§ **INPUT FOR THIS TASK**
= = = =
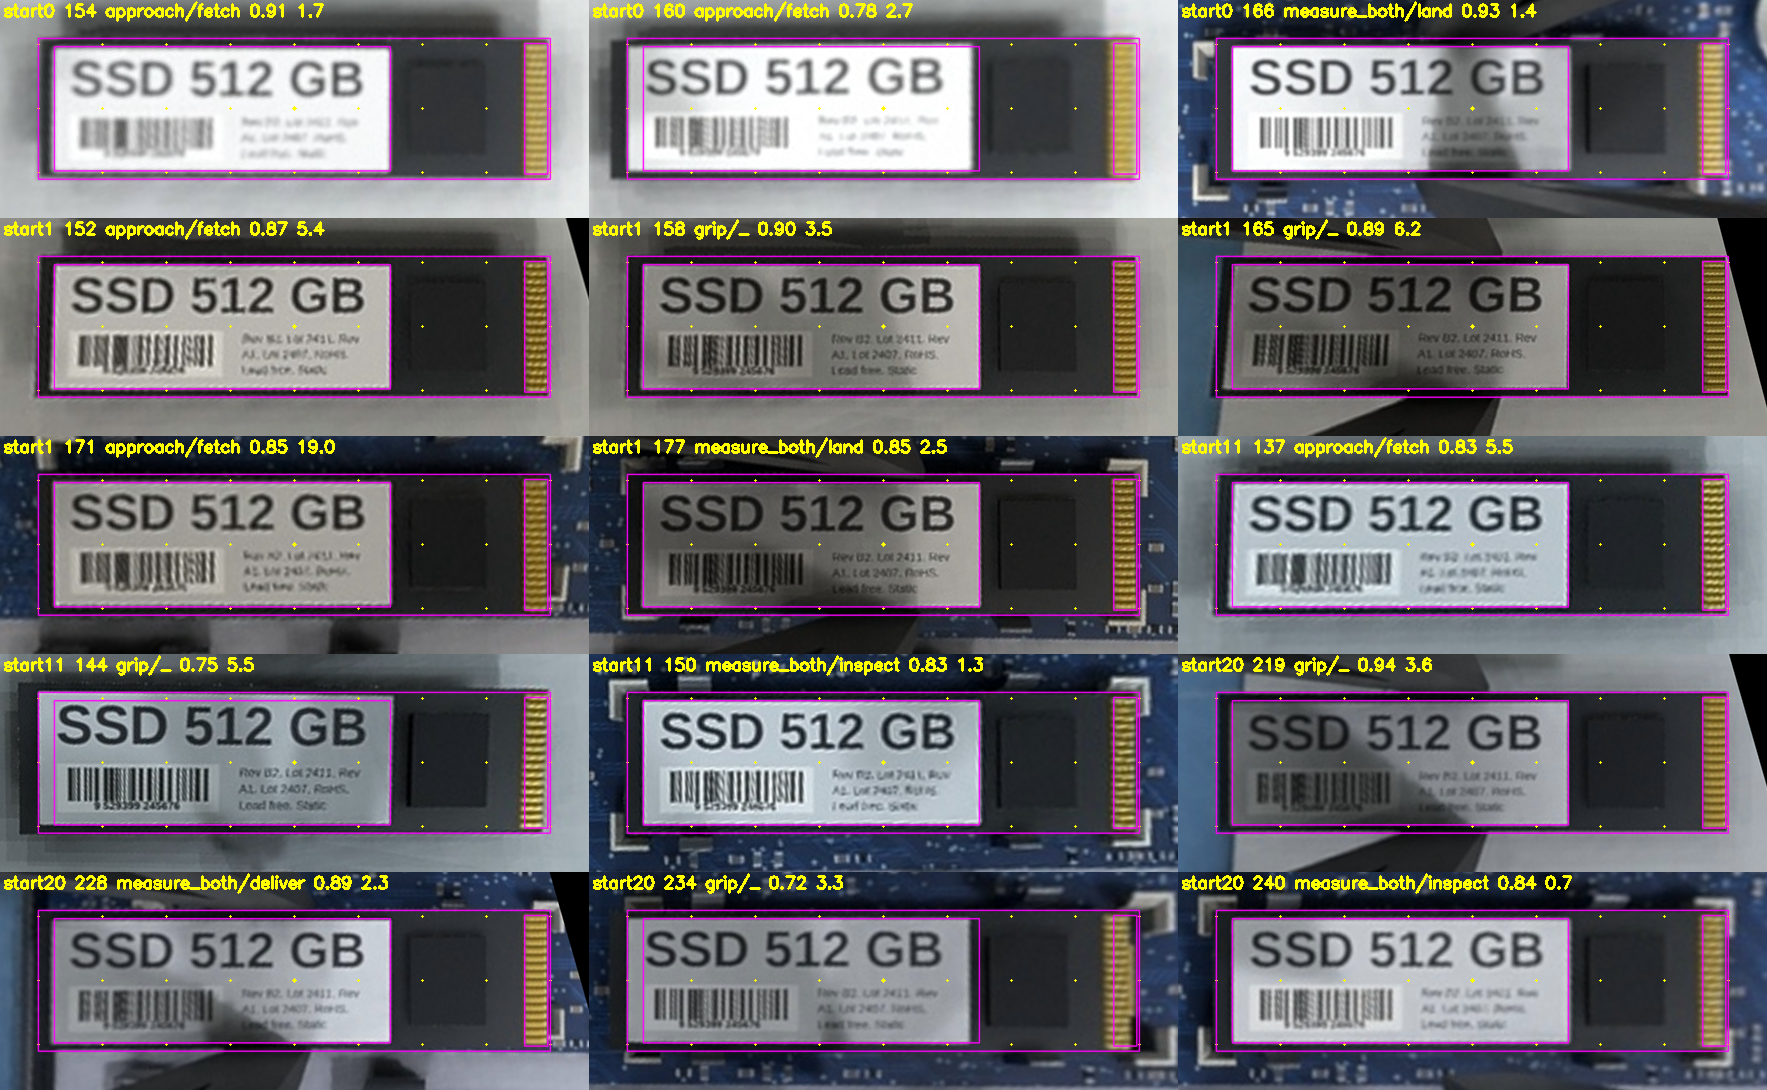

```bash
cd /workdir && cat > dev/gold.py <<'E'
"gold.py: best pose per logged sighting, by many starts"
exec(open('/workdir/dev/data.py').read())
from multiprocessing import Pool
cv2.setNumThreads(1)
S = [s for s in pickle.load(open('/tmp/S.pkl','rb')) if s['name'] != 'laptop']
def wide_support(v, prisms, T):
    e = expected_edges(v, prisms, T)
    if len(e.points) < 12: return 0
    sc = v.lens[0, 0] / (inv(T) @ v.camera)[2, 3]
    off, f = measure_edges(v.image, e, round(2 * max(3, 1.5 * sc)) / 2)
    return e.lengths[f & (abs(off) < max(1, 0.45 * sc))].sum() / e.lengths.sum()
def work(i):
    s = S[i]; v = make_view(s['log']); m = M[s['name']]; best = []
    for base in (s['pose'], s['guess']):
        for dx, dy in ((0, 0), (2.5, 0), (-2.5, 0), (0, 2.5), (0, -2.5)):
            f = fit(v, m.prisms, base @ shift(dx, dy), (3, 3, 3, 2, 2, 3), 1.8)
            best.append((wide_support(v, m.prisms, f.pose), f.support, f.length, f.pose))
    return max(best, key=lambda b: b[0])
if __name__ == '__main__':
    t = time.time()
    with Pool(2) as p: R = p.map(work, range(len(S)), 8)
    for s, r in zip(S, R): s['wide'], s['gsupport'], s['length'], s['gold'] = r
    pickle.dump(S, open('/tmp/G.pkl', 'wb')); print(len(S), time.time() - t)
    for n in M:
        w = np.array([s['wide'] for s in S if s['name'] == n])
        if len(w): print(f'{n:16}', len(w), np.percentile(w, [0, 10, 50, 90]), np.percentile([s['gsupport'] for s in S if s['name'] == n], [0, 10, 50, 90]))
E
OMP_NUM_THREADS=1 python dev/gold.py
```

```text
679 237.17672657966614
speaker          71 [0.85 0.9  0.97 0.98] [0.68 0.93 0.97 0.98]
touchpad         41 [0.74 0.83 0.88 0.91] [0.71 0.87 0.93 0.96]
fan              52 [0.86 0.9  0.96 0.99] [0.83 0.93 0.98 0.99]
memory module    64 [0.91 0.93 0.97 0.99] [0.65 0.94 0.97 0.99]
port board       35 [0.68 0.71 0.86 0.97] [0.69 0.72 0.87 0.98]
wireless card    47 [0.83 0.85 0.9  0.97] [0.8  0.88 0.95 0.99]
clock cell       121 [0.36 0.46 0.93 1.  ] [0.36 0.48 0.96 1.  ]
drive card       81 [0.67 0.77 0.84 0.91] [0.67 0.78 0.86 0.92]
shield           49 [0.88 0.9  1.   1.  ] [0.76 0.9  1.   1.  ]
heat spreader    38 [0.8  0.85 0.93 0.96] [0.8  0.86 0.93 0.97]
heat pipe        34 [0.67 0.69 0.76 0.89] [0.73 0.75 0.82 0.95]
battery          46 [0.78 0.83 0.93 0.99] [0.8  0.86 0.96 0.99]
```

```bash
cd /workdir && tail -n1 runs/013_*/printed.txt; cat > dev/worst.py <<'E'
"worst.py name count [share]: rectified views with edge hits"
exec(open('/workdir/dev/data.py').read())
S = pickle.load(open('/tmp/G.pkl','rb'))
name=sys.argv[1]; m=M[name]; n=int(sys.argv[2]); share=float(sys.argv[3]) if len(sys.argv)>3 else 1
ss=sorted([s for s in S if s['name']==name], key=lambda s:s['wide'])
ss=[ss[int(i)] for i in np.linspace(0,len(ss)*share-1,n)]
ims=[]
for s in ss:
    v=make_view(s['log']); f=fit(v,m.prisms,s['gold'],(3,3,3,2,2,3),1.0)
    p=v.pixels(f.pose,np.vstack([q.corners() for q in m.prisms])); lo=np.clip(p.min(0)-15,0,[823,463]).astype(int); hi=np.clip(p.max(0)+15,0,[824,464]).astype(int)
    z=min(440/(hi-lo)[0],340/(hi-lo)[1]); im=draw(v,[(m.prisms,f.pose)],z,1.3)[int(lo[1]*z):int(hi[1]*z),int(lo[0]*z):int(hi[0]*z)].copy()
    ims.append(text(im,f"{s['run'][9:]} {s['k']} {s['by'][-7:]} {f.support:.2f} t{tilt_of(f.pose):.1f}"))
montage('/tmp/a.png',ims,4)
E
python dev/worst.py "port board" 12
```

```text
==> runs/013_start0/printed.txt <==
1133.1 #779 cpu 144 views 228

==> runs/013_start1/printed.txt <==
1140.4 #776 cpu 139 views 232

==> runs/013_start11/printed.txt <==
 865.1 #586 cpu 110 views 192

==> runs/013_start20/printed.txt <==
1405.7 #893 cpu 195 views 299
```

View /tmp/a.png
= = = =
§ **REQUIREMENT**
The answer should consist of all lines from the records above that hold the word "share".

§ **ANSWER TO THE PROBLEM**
"worst.py name count [share]: rectified views with edge hits"
name=sys.argv[1]; m=M[name]; n=int(sys.argv[2]); share=float(sys.argv[3]) if len(sys.argv)>3 else 1
ss=[ss[int(i)] for i in np.linspace(0,len(ss)*share-1,n)]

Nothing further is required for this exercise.